The wrecked local banks can’t pay more interest than healthier foreign banks because the banks are facing a massive funding squeeze. So if a local bank begins to try to raise interest rates in order to attract new – or keep existing – deposits, people will know that that bank is running out of money. Such a move on deposit rates is a sign of panic, rather than confidence.

Contrast this interpretation of a deposit war with the interpretation that pertained in the boom: when a bank offered higher interest rates back then, it was seen to be a confident market leader in the battle for funding.

Today, it would look like a ponzi scheme operator.

So big deposits will fly out the door. At the same time as the corporate depositors change tack, a different conversation is going on in kitchens up and down the country.

Up until this point, the average working person – with a job – had reacted to the crisis by increasing his or her savings.

As the crisis became more severe and taxes and unemployment rose, people with jobs saved more.

This had the effect of contracting demand and, in the process, contracting the tax take.

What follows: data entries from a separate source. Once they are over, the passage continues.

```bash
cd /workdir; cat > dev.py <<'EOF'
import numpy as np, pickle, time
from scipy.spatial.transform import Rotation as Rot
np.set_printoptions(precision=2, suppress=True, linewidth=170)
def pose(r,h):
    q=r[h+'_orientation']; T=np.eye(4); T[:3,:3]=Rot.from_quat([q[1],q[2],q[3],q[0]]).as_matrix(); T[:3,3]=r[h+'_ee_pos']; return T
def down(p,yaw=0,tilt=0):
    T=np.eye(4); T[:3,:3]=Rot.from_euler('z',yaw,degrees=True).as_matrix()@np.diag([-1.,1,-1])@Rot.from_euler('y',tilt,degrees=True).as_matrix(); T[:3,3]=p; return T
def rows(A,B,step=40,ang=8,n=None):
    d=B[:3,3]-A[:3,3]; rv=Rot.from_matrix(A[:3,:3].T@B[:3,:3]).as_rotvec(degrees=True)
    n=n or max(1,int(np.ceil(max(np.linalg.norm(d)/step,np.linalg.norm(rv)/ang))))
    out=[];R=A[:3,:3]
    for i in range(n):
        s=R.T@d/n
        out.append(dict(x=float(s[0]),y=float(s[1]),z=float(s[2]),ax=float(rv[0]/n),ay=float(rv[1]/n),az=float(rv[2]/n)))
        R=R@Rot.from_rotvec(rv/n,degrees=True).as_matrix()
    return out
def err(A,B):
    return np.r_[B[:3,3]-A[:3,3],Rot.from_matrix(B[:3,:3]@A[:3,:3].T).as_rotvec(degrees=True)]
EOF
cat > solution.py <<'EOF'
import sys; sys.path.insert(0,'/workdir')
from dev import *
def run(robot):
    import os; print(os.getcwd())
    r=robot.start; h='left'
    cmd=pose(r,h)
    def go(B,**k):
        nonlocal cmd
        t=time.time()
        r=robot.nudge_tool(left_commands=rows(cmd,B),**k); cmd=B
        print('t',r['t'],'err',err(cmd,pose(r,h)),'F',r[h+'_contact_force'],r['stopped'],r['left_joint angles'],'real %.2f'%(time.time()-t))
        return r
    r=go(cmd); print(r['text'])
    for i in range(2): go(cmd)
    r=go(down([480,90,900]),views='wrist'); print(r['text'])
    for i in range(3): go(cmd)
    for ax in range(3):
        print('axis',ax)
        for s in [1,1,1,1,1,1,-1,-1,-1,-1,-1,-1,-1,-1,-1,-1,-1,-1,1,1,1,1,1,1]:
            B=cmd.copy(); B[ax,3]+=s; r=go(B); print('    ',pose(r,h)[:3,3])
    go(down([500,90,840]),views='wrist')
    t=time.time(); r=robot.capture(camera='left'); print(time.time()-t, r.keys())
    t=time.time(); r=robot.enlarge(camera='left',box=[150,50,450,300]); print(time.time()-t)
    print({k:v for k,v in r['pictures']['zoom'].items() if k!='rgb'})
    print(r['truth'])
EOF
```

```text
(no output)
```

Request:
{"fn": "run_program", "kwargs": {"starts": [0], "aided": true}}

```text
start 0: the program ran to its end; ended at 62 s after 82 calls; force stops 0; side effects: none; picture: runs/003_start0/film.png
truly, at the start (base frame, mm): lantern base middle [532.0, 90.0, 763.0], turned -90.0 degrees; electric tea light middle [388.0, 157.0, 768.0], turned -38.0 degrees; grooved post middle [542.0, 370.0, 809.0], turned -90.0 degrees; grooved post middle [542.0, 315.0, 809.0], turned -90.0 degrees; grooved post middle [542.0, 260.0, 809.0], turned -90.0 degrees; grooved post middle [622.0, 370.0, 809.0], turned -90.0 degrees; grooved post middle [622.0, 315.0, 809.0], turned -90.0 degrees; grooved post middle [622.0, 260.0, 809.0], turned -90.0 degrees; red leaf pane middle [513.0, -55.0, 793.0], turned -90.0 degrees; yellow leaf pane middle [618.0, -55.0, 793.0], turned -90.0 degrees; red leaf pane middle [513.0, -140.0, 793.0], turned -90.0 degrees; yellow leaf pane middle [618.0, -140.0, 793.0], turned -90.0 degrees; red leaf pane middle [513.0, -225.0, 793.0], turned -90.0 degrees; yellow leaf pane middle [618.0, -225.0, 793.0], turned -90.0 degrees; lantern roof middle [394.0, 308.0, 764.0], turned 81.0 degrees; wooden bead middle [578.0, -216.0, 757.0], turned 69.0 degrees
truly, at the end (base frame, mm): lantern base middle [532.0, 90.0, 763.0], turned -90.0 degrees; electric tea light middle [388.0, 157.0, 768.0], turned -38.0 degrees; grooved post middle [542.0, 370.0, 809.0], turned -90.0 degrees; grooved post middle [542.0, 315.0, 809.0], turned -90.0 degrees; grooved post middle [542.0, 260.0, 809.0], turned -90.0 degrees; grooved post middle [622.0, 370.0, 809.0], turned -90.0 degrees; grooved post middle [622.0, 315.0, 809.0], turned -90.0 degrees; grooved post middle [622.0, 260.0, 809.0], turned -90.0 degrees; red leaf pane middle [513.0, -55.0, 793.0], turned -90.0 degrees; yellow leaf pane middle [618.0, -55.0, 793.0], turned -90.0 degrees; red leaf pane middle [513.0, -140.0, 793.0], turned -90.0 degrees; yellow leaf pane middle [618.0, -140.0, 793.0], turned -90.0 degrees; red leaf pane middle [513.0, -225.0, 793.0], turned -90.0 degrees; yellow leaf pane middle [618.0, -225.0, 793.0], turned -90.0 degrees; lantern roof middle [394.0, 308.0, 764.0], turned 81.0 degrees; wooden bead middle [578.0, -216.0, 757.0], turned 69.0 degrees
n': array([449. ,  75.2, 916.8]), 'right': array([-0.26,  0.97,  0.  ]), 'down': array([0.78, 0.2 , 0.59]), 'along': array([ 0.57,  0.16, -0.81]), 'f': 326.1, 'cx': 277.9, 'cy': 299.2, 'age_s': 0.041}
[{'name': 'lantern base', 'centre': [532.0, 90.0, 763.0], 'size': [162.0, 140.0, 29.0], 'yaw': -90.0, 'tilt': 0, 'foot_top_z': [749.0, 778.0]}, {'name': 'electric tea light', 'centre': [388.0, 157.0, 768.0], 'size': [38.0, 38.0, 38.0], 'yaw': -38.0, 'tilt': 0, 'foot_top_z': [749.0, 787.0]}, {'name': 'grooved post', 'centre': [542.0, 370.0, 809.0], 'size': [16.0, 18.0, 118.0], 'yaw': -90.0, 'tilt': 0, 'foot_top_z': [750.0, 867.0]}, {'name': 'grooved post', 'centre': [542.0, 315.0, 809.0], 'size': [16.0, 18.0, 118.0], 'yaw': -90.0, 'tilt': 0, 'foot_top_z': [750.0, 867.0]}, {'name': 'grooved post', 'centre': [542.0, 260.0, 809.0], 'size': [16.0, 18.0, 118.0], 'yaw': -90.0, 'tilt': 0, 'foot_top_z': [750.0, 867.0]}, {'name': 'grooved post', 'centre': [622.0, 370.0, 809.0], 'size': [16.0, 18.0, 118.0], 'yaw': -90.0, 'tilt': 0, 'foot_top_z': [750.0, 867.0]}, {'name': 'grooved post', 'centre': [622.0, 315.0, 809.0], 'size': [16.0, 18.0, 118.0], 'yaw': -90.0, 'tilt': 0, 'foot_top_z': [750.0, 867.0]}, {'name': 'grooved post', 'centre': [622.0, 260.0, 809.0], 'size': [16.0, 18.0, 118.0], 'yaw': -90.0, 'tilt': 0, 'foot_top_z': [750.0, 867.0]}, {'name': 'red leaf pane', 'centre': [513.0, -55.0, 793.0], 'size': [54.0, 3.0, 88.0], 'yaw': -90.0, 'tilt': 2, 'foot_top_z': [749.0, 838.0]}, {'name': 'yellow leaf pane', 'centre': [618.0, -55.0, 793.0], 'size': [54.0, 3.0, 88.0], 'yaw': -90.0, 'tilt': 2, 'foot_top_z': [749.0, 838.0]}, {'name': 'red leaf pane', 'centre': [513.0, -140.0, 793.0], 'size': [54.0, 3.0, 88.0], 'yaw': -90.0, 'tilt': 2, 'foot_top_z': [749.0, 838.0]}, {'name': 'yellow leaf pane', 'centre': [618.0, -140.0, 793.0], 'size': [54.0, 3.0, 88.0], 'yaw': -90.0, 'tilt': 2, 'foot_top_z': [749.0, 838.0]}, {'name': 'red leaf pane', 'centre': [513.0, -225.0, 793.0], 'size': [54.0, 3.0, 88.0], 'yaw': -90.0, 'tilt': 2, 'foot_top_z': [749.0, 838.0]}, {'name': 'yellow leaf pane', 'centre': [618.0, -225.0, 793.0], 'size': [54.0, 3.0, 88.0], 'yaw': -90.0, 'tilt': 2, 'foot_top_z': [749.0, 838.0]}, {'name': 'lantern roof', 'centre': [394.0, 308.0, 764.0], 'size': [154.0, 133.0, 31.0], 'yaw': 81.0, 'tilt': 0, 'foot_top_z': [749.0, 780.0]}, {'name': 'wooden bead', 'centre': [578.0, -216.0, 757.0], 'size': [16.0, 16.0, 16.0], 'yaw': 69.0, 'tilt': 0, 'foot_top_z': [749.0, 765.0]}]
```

This is the polar opposite to what happened in the boom. In the boom, we spent, this increased the tax take and the government’s budget balance went into surplus.

Now, we are saving, the tax take is falling, spending rising and the government’s budget position has ballooned out of control.

Now the average person with savings is worried that the state – which refuses to tax other wealth – will tax savings.

Equally, they are starting to realise that, if the government doesn’t have the cash to plug the hole in the banks, then the small depositors will be the last to find out what is going on.

As we have said earlier, depositors will surely be protected. But some may start to move cash out of the country, just in case.

All the while, the financial markets and financial press are looking at the country and, despite the assurances of the ECB, they see the dilemma faced by us, which is that our balance sheet is ruined.

On the asset side of the national balance sheet is property, which has collapsed in value.

On the liability side of the national balance sheet is debt.

Unlike property values, the debts have not fallen. In fact, the cost of the debt is rising because the rate of interest on the debt is rising at a rate of at least 6.4 per cent per year.

Taken together, it is easy to see that Ireland has run itself up a financial cul-de sac.

The only way out is to bring forward the crisis, rather than wait for it.

We can do this by forcing a debt-equity swap in all the banks, thus significantly reducing the cost of the bank bailout.

AIB needs to be the bank that the government focuses most on, as it is our biggest bank and still faces significant hurdles.

Regarding Anglo, we should tell the ECB and the Irish Central Bank – the two biggest creditors – that the game is up and they will have to take a huge discount on their ‘investment’ in Anglo. As for the subordinated bondholders, they should be told where to go and the other bondholders should be given the number of the liquidator.

If we don’t face the crisis head on, the next few months will witness capital flight and the crisis will come to a head anyway. Better to get on with it.